Thank you, Madam Chair and members of the committee, for the opportunity to speak with you today.
I would like to begin by acknowledging the Algonquins' unceded territory, on which we gather today, and call upon their laws and teachings to guide us in our discussions.
My name is Scott Robertson, and I am a Haudenosaunee from Six Nations of the Grand River. I'm a practising lawyer and the president of the Indigenous Bar Association.
The IBA represents a membership of indigenous lawyers, scholars, law clerks, judges and elders from across Canada. Our mandate is to promote the advancement of legal and social justice for indigenous peoples in Canada, in addition to promoting the reform of policies and laws affecting indigenous peoples. It is on this basis that I will address the remuneration of artists, specifically those issues relevant to indigenous artists.

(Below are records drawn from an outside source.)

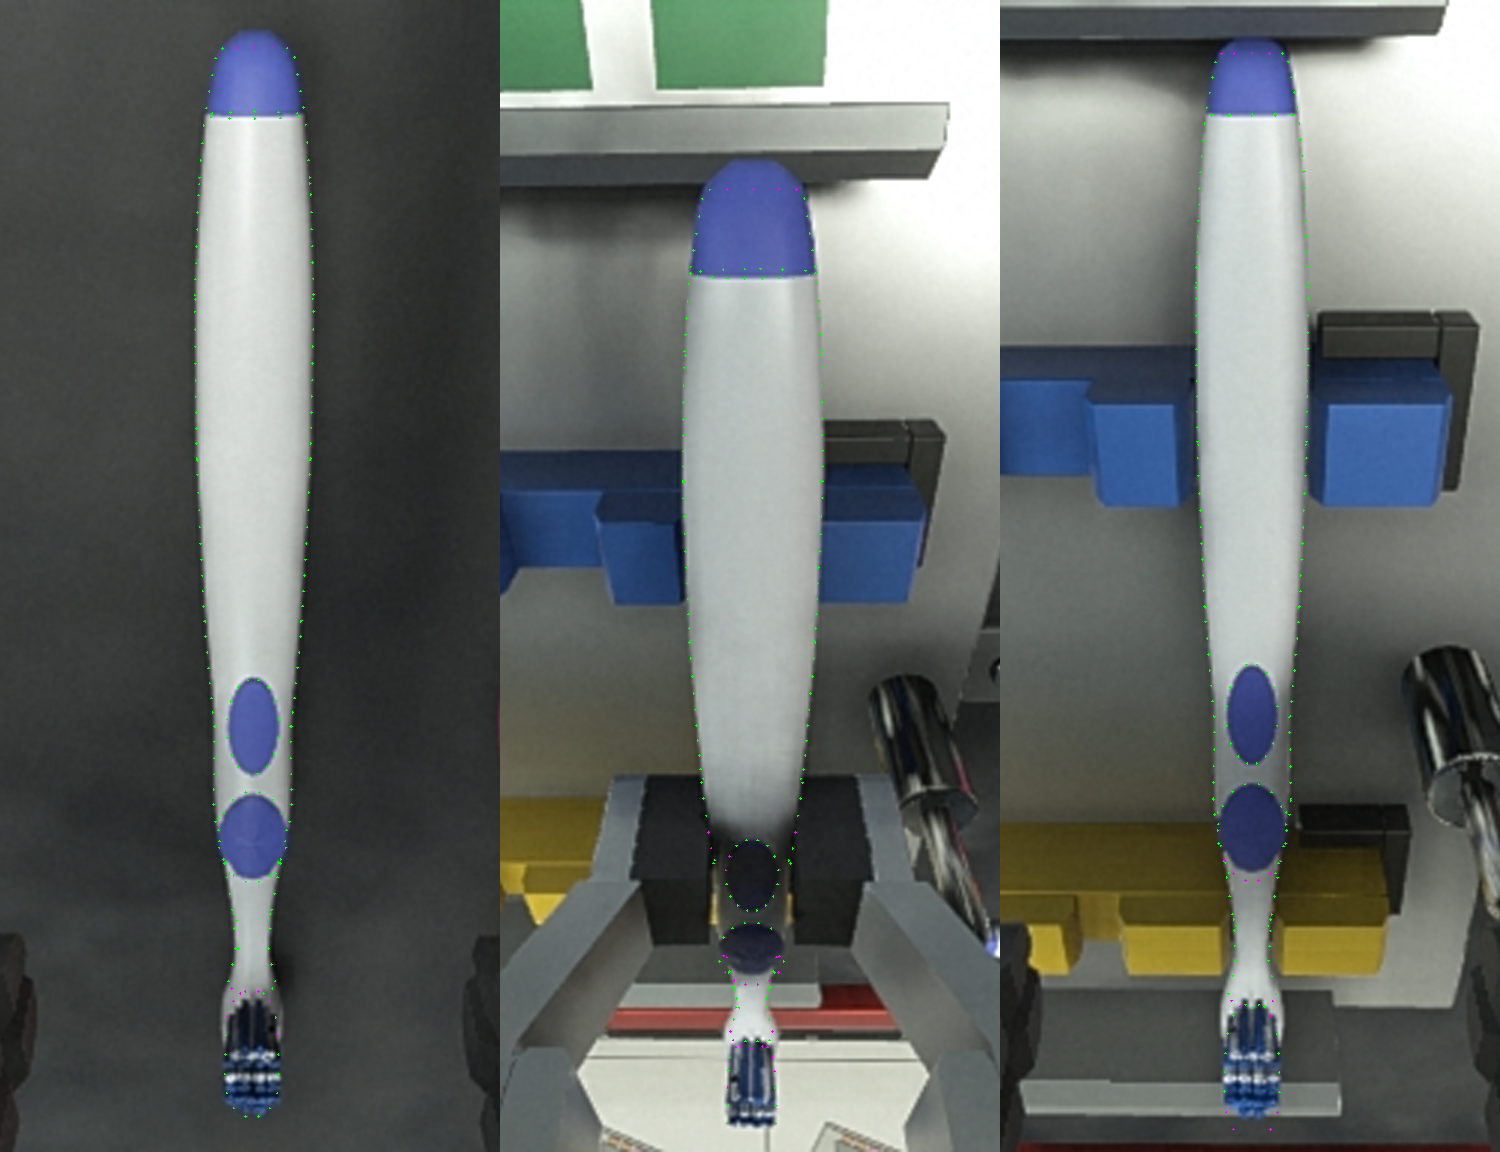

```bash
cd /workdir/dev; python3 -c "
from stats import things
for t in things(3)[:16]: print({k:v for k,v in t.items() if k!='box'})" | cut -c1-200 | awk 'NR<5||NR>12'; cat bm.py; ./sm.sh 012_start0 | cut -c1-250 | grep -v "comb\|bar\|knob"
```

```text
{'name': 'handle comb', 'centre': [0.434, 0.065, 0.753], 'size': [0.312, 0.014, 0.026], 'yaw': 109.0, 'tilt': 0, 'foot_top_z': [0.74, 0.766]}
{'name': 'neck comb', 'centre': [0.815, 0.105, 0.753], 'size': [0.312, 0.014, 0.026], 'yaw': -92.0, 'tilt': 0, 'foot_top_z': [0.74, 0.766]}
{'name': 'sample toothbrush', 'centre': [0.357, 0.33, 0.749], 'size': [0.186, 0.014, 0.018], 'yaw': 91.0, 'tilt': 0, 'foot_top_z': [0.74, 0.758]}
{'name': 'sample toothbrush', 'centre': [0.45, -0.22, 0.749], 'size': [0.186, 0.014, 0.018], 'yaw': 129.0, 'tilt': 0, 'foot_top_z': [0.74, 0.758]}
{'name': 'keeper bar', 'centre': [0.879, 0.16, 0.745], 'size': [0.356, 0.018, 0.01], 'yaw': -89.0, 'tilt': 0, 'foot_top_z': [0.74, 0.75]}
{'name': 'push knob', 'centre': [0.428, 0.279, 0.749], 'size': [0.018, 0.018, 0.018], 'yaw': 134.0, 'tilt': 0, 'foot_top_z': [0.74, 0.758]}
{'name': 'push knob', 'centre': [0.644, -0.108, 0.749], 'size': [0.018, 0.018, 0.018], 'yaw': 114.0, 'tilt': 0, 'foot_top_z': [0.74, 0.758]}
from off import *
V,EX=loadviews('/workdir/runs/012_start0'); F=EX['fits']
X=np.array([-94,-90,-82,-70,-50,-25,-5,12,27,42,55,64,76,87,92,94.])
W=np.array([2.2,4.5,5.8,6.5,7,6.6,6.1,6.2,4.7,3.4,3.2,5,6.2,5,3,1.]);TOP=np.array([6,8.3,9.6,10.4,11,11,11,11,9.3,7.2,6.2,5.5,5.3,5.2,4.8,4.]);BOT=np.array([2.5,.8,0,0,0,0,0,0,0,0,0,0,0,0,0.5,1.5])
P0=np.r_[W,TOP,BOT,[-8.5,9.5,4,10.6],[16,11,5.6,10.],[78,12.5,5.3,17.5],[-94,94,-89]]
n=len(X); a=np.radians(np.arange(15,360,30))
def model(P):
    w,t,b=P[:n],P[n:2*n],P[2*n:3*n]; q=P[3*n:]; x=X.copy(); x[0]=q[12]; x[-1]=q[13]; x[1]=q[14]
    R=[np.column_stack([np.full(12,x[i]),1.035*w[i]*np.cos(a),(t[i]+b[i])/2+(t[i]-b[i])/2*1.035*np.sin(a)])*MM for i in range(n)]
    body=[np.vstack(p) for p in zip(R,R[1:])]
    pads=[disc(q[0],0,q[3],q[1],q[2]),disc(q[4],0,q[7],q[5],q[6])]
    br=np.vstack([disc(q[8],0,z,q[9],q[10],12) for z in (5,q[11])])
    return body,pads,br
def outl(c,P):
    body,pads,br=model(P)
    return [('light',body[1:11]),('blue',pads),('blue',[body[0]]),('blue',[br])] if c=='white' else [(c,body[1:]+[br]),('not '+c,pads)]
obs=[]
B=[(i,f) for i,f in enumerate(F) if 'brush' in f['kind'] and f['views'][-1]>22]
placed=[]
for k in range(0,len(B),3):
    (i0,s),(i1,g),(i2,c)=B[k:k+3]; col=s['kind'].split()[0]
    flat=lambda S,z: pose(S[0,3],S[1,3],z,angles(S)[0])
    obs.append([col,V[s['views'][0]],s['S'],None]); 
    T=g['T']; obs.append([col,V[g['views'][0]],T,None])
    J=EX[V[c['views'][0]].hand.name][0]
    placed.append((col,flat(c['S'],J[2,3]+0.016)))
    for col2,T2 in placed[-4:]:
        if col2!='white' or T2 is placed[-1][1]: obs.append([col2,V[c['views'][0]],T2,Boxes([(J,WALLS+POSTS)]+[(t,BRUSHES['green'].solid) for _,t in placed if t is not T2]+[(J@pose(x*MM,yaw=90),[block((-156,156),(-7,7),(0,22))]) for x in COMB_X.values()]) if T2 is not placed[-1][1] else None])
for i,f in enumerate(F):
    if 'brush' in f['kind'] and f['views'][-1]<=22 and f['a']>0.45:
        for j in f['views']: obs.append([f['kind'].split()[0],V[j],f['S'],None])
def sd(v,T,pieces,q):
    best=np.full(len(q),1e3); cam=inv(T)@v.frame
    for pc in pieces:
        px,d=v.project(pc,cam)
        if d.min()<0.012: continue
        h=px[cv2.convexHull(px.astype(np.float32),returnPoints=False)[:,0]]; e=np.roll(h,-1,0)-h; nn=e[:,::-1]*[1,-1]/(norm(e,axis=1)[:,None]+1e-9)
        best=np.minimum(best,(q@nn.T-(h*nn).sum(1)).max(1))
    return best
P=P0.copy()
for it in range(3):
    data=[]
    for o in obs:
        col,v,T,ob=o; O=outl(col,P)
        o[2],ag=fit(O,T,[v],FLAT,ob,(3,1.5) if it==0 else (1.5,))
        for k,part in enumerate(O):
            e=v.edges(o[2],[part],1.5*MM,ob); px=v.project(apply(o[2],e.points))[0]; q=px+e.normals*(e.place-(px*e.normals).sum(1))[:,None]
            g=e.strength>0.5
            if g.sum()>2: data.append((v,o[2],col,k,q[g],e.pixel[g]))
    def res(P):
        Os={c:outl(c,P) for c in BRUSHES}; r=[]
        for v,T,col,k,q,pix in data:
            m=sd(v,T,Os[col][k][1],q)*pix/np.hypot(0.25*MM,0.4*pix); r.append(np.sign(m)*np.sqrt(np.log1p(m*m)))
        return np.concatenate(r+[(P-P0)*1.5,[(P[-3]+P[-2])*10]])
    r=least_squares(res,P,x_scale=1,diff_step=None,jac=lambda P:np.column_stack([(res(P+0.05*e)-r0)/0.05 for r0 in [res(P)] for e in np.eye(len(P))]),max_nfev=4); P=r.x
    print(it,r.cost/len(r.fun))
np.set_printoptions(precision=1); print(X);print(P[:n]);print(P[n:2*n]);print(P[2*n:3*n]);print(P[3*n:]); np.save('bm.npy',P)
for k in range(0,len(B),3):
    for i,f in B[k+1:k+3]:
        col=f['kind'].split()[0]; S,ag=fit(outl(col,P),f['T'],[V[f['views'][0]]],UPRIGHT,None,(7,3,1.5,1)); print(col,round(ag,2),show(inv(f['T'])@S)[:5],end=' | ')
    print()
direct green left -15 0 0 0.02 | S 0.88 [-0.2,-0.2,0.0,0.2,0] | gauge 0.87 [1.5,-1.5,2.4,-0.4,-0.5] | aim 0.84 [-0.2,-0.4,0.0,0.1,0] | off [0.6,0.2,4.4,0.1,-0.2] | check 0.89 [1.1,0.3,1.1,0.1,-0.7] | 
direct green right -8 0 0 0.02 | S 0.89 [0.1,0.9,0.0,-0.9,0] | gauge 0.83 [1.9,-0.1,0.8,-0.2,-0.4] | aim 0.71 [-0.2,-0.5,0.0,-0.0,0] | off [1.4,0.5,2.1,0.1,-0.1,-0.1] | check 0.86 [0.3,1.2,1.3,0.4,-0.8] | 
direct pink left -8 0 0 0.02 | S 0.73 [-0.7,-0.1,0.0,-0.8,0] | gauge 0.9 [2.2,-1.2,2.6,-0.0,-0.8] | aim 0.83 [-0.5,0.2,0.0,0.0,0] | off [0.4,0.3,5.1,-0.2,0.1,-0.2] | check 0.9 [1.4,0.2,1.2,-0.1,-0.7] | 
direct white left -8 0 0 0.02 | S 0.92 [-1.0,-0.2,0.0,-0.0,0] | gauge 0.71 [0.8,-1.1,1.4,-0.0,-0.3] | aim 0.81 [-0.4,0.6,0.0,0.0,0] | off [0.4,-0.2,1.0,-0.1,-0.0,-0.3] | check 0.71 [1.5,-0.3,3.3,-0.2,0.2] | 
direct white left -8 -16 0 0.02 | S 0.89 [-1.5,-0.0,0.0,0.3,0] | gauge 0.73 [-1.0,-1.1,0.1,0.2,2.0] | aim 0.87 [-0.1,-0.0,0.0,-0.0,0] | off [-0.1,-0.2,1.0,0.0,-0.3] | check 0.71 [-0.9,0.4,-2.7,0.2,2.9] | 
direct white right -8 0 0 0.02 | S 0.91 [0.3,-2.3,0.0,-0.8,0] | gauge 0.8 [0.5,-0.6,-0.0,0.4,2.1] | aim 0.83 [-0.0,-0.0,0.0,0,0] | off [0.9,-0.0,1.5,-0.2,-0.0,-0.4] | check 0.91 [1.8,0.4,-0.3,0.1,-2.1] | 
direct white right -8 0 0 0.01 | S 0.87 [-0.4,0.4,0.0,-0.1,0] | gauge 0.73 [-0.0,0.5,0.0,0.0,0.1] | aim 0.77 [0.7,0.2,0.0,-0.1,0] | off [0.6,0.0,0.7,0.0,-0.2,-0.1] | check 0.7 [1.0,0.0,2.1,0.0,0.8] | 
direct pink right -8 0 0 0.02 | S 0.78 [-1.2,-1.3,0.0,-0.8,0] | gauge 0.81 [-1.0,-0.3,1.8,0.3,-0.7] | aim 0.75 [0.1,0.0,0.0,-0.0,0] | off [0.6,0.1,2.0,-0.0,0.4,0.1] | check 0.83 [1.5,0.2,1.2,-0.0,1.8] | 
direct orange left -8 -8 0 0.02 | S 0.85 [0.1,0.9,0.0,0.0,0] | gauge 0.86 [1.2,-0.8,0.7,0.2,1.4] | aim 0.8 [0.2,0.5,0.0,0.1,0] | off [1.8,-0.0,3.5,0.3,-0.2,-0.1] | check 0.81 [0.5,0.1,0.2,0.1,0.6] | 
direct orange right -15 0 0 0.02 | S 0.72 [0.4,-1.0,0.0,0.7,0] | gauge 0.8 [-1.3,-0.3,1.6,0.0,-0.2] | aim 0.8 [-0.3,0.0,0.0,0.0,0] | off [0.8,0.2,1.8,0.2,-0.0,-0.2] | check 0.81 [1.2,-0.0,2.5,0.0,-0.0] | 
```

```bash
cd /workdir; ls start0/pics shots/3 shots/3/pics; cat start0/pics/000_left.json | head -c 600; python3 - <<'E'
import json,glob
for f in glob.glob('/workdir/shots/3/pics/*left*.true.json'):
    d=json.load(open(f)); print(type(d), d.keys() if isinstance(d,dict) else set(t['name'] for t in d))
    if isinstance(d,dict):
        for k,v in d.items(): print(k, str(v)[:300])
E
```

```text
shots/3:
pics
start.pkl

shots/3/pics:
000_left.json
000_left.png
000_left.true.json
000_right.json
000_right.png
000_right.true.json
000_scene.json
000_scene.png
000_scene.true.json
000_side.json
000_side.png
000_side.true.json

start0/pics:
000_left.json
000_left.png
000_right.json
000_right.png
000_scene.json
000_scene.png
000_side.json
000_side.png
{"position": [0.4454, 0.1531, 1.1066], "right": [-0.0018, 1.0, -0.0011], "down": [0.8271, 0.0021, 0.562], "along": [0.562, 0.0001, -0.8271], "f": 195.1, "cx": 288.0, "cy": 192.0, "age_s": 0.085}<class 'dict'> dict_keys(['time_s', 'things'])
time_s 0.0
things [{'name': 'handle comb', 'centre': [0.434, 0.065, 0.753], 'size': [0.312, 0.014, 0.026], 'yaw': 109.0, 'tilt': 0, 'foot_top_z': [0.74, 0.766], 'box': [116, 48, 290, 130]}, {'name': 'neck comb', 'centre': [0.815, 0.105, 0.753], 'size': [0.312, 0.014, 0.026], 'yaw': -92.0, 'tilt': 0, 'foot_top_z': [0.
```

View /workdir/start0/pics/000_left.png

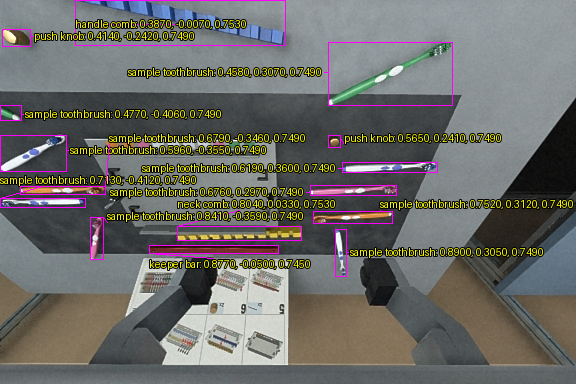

One of the overarching principles of the Canadian Copyright Act is to ensure that creators receive a just reward for the use of their works. Many of the intervenors who have appeared before your committee have eloquently expressed the need to fairly compensate artists for their efforts. As we have heard, there are many good reasons for doing so, and Canada has much to learn from the rest of the world to assist in accomplishing this goal.
Copyright emphasizes a western legal tradition of protecting individual property rights, and frames those rights as artistic endeavours. Not all indigenous nations share in this fundamental concept of intellectual property rights.
It is important to be clear that indigenous artists and creators are entitled to the same protections as all other artists. However, there is a further complexity to be considered when examining the endeavours of indigenous artists.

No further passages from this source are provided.